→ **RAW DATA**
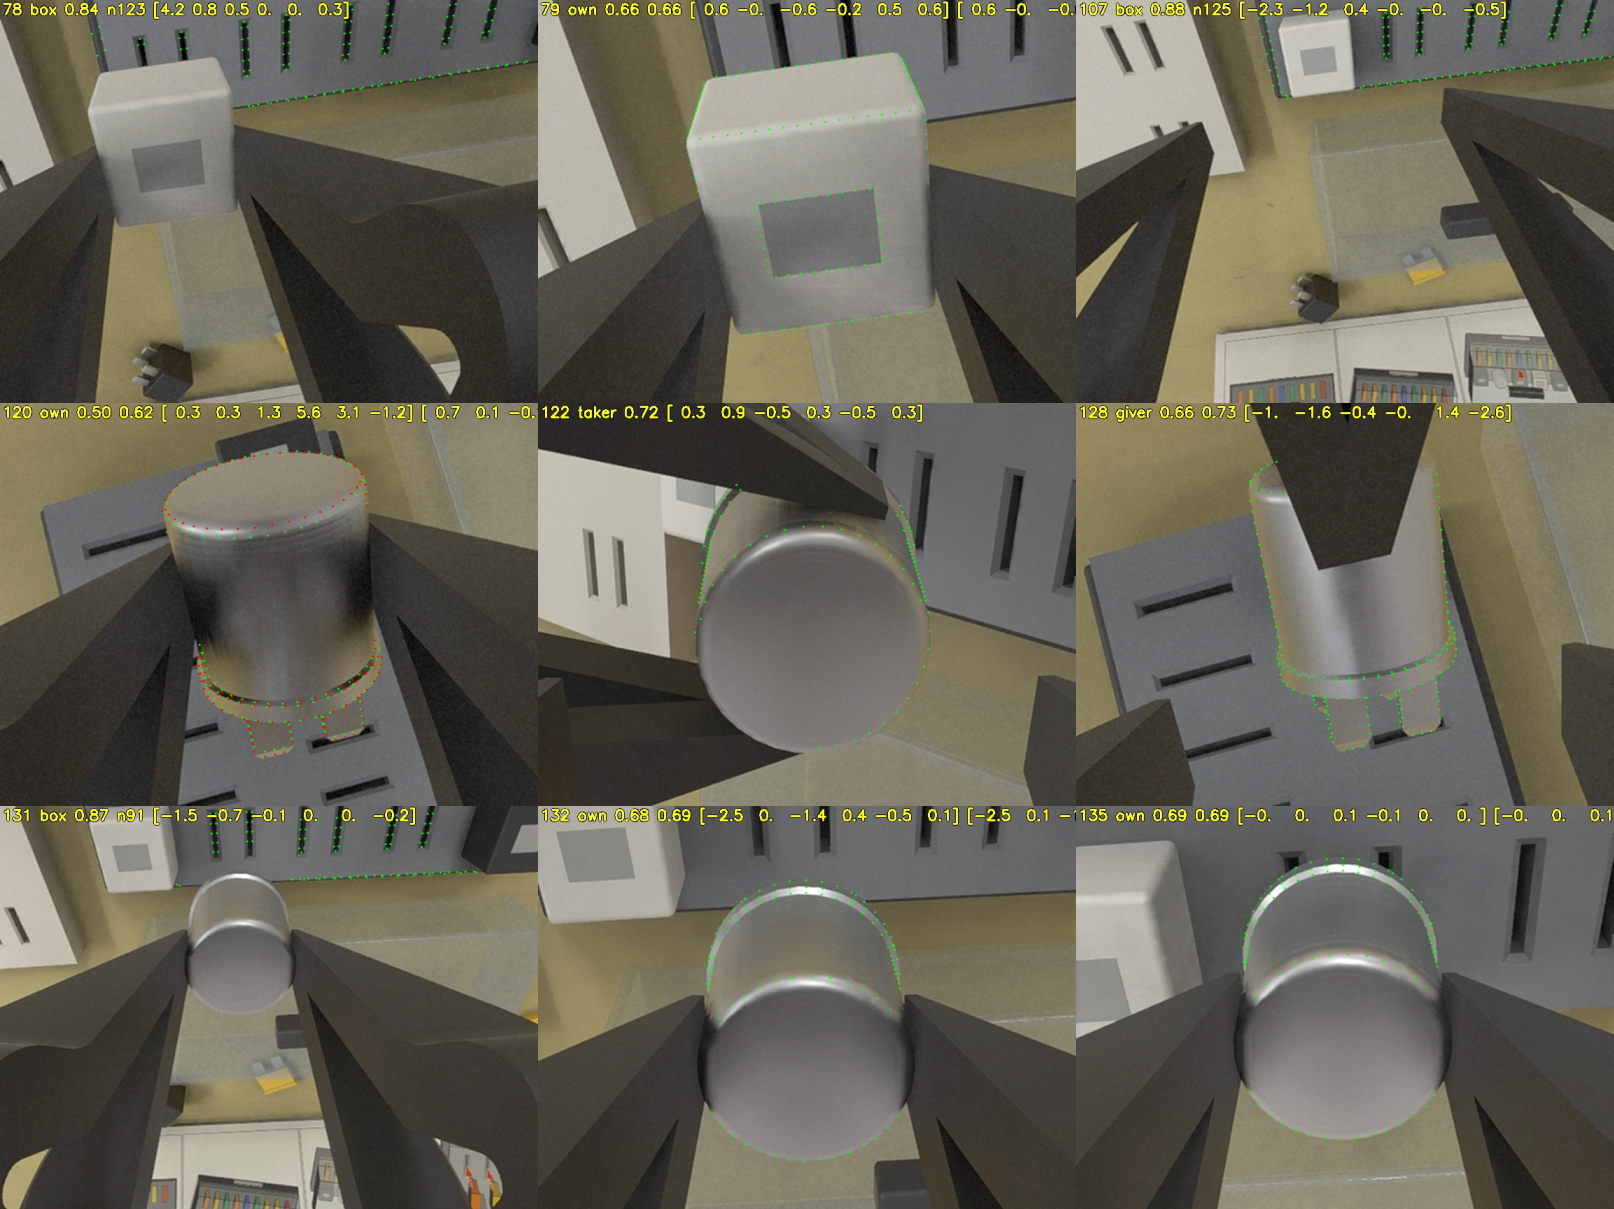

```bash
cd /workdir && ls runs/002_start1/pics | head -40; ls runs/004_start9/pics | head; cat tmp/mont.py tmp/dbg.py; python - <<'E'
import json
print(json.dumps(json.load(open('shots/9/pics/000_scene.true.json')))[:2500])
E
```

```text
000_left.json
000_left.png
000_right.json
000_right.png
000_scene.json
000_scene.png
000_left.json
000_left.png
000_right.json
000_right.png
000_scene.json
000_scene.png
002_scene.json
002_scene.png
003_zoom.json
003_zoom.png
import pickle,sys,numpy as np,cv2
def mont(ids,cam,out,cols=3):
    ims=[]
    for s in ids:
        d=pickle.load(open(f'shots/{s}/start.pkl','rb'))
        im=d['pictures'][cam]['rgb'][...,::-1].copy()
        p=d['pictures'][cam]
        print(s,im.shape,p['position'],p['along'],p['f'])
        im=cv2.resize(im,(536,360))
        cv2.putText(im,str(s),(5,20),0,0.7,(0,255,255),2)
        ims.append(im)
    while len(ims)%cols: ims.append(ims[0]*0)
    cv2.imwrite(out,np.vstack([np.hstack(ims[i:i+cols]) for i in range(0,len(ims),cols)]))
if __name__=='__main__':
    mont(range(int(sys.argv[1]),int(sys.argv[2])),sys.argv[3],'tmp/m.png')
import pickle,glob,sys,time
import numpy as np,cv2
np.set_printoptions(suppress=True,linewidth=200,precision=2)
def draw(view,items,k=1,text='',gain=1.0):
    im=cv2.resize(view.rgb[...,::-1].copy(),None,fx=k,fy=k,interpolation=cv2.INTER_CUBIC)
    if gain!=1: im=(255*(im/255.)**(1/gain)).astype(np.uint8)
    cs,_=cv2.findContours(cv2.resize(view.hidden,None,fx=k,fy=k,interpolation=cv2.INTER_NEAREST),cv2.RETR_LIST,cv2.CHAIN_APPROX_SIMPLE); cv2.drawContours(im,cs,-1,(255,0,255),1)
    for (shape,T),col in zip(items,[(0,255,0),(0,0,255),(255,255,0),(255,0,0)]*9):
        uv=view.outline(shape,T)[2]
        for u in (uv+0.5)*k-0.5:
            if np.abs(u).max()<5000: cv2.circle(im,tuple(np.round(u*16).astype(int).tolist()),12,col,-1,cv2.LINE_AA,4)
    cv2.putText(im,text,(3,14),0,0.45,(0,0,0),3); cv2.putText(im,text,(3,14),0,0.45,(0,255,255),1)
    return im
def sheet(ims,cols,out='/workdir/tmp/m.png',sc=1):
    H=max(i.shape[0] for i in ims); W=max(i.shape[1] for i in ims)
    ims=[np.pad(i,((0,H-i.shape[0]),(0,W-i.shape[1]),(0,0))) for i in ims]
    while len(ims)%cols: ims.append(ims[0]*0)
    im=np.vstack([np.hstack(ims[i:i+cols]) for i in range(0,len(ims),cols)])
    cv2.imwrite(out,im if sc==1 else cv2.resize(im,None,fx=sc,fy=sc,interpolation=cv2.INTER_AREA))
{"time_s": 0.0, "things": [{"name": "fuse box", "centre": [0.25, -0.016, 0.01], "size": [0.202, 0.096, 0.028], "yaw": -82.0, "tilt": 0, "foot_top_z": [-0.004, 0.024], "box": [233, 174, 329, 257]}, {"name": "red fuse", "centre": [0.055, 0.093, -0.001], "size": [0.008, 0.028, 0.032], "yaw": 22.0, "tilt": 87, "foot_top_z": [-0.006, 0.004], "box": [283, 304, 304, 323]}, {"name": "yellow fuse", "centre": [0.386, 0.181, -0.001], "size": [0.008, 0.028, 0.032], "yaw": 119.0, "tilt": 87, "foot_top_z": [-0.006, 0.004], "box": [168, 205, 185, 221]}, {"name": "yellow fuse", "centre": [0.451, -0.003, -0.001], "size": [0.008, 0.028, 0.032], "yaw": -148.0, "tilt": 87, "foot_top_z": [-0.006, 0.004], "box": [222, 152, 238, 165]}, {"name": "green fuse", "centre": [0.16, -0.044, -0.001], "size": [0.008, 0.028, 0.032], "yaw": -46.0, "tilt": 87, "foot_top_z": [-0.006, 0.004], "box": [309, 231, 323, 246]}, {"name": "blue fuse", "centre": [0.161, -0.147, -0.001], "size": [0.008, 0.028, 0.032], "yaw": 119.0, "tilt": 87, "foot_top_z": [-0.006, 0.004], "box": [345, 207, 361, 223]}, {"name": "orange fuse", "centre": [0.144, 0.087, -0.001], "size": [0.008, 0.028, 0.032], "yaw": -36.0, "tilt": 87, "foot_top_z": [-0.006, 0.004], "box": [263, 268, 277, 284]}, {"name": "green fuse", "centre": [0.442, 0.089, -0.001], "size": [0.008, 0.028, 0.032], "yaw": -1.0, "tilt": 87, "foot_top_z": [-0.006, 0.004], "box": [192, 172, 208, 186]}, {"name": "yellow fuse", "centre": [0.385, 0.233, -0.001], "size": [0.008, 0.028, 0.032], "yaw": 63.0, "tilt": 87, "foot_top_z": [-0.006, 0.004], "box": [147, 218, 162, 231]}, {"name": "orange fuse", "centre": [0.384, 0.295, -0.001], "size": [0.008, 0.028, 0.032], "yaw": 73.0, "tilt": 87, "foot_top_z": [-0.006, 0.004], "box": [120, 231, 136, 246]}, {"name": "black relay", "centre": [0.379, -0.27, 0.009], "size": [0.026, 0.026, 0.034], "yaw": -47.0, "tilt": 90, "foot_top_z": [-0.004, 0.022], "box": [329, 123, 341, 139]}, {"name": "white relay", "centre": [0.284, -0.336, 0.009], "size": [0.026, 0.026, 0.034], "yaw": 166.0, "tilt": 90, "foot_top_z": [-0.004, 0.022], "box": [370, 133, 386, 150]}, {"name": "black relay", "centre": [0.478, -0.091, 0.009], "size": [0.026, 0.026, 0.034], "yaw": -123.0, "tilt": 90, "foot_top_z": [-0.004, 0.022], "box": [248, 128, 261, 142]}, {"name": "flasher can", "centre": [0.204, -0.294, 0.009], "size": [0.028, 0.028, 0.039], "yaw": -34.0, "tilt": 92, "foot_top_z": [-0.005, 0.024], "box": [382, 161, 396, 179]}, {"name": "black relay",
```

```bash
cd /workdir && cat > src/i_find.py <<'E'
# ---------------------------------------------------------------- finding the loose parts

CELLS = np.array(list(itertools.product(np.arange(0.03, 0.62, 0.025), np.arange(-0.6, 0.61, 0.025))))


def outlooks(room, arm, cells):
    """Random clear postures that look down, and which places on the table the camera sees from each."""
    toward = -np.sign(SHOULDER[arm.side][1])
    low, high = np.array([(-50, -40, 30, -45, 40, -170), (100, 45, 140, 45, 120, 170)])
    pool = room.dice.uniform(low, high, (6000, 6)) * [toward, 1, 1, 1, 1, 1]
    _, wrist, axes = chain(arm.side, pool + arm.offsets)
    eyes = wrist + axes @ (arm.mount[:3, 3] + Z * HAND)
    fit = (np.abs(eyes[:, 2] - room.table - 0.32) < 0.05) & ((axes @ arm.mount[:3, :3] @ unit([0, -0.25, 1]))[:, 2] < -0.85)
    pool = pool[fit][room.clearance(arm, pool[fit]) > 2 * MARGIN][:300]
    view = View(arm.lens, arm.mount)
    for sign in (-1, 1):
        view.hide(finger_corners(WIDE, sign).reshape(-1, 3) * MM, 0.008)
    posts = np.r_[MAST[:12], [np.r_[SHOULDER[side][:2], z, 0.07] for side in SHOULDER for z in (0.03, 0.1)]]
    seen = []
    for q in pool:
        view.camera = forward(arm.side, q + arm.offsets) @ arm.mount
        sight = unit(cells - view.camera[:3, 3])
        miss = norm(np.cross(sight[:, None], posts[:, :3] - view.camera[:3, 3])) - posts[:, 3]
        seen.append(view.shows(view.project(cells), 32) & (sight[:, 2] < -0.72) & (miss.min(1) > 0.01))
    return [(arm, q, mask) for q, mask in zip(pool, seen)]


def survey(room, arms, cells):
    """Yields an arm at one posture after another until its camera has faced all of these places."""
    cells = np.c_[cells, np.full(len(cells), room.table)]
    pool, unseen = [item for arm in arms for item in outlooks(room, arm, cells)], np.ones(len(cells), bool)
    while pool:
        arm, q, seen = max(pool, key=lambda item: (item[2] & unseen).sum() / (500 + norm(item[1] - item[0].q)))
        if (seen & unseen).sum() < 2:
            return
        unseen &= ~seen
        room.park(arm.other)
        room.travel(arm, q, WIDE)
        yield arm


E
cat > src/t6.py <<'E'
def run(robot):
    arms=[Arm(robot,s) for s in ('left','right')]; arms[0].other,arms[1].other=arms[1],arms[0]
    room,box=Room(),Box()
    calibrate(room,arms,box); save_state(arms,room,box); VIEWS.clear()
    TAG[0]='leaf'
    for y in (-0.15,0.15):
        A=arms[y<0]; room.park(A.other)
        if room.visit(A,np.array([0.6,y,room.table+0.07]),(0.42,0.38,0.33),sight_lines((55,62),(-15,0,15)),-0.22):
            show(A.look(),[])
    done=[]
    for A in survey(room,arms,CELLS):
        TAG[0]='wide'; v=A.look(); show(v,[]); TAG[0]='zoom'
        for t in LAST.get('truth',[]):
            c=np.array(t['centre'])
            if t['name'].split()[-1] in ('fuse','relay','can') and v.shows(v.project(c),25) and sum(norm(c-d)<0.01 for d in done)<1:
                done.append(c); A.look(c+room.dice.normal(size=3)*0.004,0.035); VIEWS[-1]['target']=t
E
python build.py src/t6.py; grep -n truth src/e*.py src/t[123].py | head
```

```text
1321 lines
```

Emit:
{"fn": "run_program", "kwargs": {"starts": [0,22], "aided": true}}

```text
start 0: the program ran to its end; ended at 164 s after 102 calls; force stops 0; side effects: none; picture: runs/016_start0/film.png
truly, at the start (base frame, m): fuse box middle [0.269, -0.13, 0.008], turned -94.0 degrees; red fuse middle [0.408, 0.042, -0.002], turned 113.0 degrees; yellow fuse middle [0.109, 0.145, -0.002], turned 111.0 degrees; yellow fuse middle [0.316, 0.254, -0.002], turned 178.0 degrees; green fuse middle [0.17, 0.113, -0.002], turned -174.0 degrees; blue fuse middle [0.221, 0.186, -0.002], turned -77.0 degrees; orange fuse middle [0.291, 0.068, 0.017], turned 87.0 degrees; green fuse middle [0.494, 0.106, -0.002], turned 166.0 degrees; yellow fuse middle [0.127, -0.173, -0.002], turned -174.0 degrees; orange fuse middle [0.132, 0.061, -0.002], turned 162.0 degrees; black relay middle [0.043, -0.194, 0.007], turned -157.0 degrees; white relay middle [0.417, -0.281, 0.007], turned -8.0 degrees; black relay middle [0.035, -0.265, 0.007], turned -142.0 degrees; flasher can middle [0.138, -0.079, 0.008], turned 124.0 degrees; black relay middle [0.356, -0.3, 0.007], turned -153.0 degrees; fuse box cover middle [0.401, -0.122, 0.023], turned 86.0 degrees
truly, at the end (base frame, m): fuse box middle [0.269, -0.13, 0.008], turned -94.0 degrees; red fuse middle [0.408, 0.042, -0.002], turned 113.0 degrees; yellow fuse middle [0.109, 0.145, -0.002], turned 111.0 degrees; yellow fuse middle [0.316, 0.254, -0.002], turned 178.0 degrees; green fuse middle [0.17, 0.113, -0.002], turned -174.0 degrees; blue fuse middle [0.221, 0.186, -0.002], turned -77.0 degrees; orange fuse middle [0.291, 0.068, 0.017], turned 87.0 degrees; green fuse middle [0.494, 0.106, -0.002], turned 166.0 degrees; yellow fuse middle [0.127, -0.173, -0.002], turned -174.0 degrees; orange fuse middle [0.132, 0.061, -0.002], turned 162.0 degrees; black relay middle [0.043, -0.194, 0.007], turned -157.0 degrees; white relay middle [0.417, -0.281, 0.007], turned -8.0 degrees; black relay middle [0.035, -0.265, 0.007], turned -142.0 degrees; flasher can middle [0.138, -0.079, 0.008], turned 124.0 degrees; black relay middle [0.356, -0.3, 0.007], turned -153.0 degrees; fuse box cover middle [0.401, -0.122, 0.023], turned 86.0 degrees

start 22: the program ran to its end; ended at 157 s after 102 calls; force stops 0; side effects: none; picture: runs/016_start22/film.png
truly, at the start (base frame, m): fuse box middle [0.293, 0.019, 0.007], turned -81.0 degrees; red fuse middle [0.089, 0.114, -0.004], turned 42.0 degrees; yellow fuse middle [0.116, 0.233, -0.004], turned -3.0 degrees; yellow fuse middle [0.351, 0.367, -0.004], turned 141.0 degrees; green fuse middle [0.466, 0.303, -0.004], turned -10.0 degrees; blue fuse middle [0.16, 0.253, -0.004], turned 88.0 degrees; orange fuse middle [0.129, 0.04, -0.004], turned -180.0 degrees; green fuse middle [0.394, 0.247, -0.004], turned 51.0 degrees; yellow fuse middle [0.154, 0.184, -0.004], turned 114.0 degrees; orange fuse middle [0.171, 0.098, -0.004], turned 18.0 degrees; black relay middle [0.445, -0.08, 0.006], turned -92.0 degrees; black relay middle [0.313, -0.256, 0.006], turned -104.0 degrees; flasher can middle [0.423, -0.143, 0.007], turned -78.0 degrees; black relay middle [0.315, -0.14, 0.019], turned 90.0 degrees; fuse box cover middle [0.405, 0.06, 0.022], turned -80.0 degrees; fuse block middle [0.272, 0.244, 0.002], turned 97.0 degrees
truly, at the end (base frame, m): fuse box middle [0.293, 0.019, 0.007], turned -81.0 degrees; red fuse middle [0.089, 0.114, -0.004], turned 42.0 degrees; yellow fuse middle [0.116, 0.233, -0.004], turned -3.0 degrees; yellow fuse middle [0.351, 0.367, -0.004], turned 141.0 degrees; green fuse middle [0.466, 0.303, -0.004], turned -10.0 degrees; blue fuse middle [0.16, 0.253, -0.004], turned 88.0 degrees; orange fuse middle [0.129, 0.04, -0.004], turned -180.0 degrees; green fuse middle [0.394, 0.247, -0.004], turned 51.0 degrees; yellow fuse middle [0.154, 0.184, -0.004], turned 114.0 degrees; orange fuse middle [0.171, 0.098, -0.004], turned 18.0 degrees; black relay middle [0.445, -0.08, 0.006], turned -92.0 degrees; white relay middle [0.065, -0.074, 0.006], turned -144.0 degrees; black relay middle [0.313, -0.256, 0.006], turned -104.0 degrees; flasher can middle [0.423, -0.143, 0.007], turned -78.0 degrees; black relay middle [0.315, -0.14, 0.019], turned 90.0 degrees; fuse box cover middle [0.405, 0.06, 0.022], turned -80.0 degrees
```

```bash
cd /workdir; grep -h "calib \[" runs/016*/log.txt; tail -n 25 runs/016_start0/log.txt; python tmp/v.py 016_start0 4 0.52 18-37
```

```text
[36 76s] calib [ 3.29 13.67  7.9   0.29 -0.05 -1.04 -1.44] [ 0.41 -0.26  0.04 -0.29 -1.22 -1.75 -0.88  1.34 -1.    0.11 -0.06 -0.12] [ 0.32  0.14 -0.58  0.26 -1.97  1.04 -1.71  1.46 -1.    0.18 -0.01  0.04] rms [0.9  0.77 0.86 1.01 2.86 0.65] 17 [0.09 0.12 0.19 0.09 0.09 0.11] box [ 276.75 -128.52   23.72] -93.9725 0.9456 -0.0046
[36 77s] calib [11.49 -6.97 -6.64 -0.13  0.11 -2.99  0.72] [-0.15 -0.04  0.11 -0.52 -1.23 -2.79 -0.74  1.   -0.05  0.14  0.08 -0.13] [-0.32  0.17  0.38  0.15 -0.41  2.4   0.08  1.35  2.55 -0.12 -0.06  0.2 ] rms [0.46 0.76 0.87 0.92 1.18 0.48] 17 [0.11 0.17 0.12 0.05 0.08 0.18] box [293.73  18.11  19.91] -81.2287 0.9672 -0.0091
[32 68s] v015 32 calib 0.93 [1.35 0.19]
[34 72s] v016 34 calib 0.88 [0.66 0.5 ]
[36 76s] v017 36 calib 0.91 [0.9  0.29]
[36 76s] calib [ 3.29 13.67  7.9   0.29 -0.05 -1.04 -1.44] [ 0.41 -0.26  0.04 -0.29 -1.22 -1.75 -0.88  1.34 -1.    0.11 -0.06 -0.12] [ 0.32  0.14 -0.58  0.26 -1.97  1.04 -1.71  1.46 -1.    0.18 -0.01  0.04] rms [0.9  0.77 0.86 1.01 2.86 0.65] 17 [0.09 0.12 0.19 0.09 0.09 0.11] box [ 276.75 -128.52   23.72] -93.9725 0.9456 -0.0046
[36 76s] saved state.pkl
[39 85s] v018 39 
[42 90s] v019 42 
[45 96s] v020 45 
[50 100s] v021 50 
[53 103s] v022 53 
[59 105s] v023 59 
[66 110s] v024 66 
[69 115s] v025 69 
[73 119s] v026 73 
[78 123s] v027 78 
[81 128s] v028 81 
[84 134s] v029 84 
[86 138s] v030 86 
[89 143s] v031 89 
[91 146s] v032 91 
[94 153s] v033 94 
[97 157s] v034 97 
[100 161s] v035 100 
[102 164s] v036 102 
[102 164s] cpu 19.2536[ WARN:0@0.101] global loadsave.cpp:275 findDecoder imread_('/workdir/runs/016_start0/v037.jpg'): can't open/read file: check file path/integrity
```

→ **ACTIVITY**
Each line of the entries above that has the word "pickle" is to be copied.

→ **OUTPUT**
import pickle,sys,numpy as np,cv2
        d=pickle.load(open(f'shots/{s}/start.pkl','rb'))
import pickle,glob,sys,time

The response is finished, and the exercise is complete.